5. 1/N Rule: * Rule: Equal weight to all assets (\(1/N\)). * Critique: Naive diversification. Performance depends entirely on the menu of assets chosen (e.g., if 3 of 4 assets are equity funds, it’s 75% equity).
Rebalancing restores strategic weights, enforcing a “buy low, sell high” discipline.

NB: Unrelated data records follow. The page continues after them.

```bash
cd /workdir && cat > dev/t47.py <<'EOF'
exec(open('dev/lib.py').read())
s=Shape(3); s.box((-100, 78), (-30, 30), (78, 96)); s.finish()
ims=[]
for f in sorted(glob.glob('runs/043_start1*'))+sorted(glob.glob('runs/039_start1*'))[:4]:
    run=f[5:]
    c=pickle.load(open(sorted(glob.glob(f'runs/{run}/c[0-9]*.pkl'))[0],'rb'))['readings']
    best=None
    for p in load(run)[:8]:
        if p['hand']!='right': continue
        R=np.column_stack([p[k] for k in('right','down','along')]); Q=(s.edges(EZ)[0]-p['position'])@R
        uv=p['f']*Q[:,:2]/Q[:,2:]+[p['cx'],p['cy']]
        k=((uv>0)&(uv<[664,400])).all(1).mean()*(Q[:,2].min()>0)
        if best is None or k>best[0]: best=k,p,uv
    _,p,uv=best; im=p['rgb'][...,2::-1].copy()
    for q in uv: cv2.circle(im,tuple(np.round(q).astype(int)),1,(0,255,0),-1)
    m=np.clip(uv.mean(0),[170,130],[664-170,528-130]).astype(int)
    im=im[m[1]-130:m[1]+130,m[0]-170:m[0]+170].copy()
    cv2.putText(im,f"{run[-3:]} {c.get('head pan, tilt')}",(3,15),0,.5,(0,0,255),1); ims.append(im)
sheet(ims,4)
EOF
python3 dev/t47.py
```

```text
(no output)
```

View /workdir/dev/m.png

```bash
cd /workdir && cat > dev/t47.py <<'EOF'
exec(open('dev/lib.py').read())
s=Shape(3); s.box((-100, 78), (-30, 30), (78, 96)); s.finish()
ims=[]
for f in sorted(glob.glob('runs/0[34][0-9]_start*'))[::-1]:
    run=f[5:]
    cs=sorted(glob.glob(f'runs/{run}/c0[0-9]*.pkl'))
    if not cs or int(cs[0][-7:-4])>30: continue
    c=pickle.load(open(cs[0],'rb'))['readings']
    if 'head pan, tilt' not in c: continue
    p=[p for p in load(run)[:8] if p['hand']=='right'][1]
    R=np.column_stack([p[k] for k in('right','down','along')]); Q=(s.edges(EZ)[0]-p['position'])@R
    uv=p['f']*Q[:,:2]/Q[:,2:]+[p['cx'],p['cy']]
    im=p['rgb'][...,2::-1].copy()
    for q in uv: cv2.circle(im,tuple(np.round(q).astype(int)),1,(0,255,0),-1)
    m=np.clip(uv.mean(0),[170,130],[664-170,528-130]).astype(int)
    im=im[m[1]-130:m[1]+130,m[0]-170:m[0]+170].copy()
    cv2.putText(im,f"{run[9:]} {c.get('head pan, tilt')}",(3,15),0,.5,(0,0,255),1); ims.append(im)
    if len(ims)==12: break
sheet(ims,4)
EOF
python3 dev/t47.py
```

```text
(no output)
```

It primarily reduces risk (drift).
Methods: * Calendar: Rebalance periodically (e.g., quarterly). * Range-Based (Corridor): Rebalance when weight deviates by \(\pm X\%\).
Optimal Corridor Width Factors:
| Factor | Change | Impact on Corridor Width | Reasoning |
|---|---|---|---|
| Transaction Costs | Higher | Wider | Trade less frequently to save costs. |
| Risk Tolerance | Higher | Wider | Less sensitive to risk drift. |
| Correlation | Higher | Wider | Asset moves with the portfolio, drift is slower. |
| Volatility | Higher | Narrower | High vol assets drift fast; need tight control to manage risk. |
| Taxes | Higher | Wider | Avoid realizing gains. |
Conflict: High volatility implies narrower bands (risk control), but also implies higher transaction costs (trading cost). Investors must balance these competing objectives.